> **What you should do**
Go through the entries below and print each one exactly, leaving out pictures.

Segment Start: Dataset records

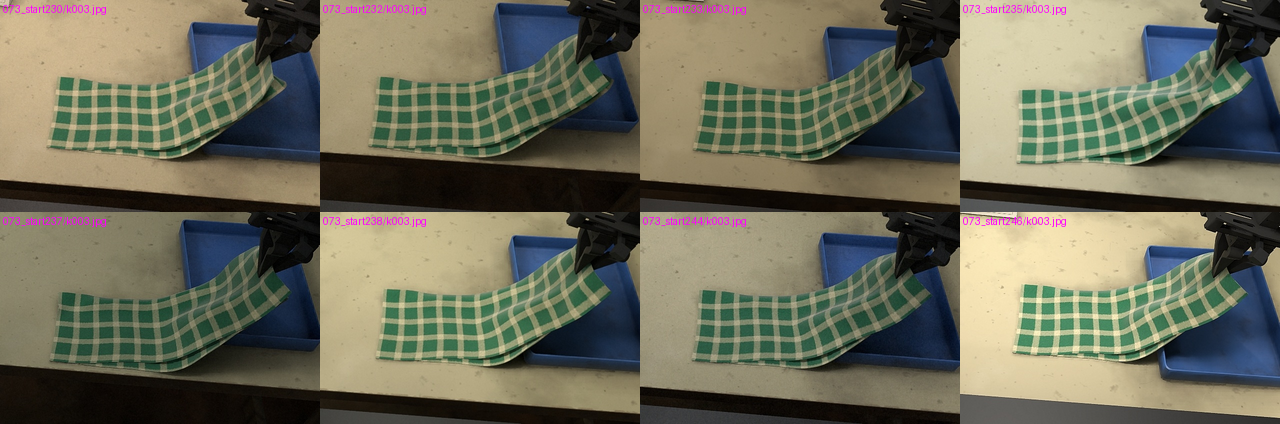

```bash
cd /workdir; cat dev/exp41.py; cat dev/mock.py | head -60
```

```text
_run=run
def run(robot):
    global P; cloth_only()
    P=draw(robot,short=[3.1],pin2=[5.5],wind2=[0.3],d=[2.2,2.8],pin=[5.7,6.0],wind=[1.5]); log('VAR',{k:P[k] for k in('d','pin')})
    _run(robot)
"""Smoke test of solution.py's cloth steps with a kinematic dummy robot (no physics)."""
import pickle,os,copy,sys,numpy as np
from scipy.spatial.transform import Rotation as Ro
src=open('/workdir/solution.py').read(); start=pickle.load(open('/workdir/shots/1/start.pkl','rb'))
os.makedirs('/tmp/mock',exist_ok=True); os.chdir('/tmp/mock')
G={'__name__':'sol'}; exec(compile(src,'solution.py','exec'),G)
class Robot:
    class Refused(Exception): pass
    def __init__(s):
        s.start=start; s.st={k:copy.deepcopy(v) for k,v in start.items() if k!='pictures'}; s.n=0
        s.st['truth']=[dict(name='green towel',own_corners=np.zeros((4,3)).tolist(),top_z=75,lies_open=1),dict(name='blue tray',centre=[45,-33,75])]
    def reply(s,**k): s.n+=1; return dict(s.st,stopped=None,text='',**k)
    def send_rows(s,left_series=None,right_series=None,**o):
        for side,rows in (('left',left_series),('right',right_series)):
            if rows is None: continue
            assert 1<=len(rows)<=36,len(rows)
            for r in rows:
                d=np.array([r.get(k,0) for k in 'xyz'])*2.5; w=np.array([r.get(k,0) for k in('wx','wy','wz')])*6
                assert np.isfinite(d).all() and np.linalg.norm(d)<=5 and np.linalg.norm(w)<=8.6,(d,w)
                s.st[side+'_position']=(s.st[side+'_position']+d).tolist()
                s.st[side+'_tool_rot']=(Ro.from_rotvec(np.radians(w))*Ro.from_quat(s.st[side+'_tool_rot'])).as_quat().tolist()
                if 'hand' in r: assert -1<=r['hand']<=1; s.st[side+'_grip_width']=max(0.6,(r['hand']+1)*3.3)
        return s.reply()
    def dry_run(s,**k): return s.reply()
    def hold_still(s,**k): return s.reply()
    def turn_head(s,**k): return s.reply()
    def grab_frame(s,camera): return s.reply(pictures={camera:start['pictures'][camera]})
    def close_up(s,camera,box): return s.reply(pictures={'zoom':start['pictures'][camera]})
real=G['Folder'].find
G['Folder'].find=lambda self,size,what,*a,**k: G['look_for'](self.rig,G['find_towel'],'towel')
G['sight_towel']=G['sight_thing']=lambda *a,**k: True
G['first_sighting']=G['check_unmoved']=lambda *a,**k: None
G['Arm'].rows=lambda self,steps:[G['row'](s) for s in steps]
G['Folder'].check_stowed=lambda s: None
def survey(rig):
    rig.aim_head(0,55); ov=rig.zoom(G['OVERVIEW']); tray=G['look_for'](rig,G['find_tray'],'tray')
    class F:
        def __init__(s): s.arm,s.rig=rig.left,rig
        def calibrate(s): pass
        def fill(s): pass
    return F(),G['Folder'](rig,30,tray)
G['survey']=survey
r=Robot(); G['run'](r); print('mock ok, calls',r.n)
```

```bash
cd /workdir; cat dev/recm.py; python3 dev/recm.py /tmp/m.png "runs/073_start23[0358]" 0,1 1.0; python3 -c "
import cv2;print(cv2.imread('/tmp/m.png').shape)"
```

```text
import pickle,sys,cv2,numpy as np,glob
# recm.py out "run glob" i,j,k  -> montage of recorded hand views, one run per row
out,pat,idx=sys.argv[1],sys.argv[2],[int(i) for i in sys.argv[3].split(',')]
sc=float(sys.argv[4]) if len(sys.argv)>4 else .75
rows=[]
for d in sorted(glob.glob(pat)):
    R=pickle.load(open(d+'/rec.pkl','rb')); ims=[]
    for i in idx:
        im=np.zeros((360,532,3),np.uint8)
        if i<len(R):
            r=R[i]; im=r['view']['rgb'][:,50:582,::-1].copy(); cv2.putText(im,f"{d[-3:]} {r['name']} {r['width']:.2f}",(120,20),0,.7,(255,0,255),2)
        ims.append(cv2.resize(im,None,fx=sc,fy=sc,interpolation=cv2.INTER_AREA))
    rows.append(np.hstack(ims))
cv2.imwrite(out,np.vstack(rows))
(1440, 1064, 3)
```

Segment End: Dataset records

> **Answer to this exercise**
```bash
cd /workdir; cat dev/exp41.py; cat dev/mock.py | head -60
```

```text
_run=run
def run(robot):
    global P; cloth_only()
    P=draw(robot,short=[3.1],pin2=[5.5],wind2=[0.3],d=[2.2,2.8],pin=[5.7,6.0],wind=[1.5]); log('VAR',{k:P[k] for k in('d','pin')})
    _run(robot)
"""Smoke test of solution.py's cloth steps with a kinematic dummy robot (no physics)."""
import pickle,os,copy,sys,numpy as np
from scipy.spatial.transform import Rotation as Ro
src=open('/workdir/solution.py').read(); start=pickle.load(open('/workdir/shots/1/start.pkl','rb'))
os.makedirs('/tmp/mock',exist_ok=True); os.chdir('/tmp/mock')
G={'__name__':'sol'}; exec(compile(src,'solution.py','exec'),G)
class Robot:
    class Refused(Exception): pass
    def __init__(s):
        s.start=start; s.st={k:copy.deepcopy(v) for k,v in start.items() if k!='pictures'}; s.n=0
        s.st['truth']=[dict(name='green towel',own_corners=np.zeros((4,3)).tolist(),top_z=75,lies_open=1),dict(name='blue tray',centre=[45,-33,75])]
    def reply(s,**k): s.n+=1; return dict(s.st,stopped=None,text='',**k)
    def send_rows(s,left_series=None,right_series=None,**o):
        for side,rows in (('left',left_series),('right',right_series)):
            if rows is None: continue
            assert 1<=len(rows)<=36,len(rows)
            for r in rows:
                d=np.array([r.get(k,0) for k in 'xyz'])*2.5; w=np.array([r.get(k,0) for k in('wx','wy','wz')])*6
                assert np.isfinite(d).all() and np.linalg.norm(d)<=5 and np.linalg.norm(w)<=8.6,(d,w)
                s.st[side+'_position']=(s.st[side+'_position']+d).tolist()
                s.st[side+'_tool_rot']=(Ro.from_rotvec(np.radians(w))*Ro.from_quat(s.st[side+'_tool_rot'])).as_quat().tolist()
                if 'hand' in r: assert -1<=r['hand']<=1; s.st[side+'_grip_width']=max(0.6,(r['hand']+1)*3.3)
        return s.reply()
    def dry_run(s,**k): return s.reply()
    def hold_still(s,**k): return s.reply()
    def turn_head(s,**k): return s.reply()
    def grab_frame(s,camera): return s.reply(pictures={camera:start['pictures'][camera]})
    def close_up(s,camera,box): return s.reply(pictures={'zoom':start['pictures'][camera]})
real=G['Folder'].find
G['Folder'].find=lambda self,size,what,*a,**k: G['look_for'](self.rig,G['find_towel'],'towel')
G['sight_towel']=G['sight_thing']=lambda *a,**k: True
G['first_sighting']=G['check_unmoved']=lambda *a,**k: None
G['Arm'].rows=lambda self,steps:[G['row'](s) for s in steps]
G['Folder'].check_stowed=lambda s: None
def survey(rig):
    rig.aim_head(0,55); ov=rig.zoom(G['OVERVIEW']); tray=G['look_for'](rig,G['find_tray'],'tray')
    class F:
        def __init__(s): s.arm,s.rig=rig.left,rig
        def calibrate(s): pass
        def fill(s): pass
    return F(),G['Folder'](rig,30,tray)
G['survey']=survey
r=Robot(); G['run'](r); print('mock ok, calls',r.n)
```

```bash
cd /workdir; cat dev/recm.py; python3 dev/recm.py /tmp/m.png "runs/073_start23[0358]" 0,1 1.0; python3 -c "
import cv2;print(cv2.imread('/tmp/m.png').shape)"
```

```text
import pickle,sys,cv2,numpy as np,glob
# recm.py out "run glob" i,j,k  -> montage of recorded hand views, one run per row
out,pat,idx=sys.argv[1],sys.argv[2],[int(i) for i in sys.argv[3].split(',')]
sc=float(sys.argv[4]) if len(sys.argv)>4 else .75
rows=[]
for d in sorted(glob.glob(pat)):
    R=pickle.load(open(d+'/rec.pkl','rb')); ims=[]
    for i in idx:
        im=np.zeros((360,532,3),np.uint8)
        if i<len(R):
            r=R[i]; im=r['view']['rgb'][:,50:582,::-1].copy(); cv2.putText(im,f"{d[-3:]} {r['name']} {r['width']:.2f}",(120,20),0,.7,(255,0,255),2)
        ims.append(cv2.resize(im,None,fx=sc,fy=sc,interpolation=cv2.INTER_AREA))
    rows.append(np.hstack(ims))
cv2.imwrite(out,np.vstack(rows))
(1440, 1064, 3)
```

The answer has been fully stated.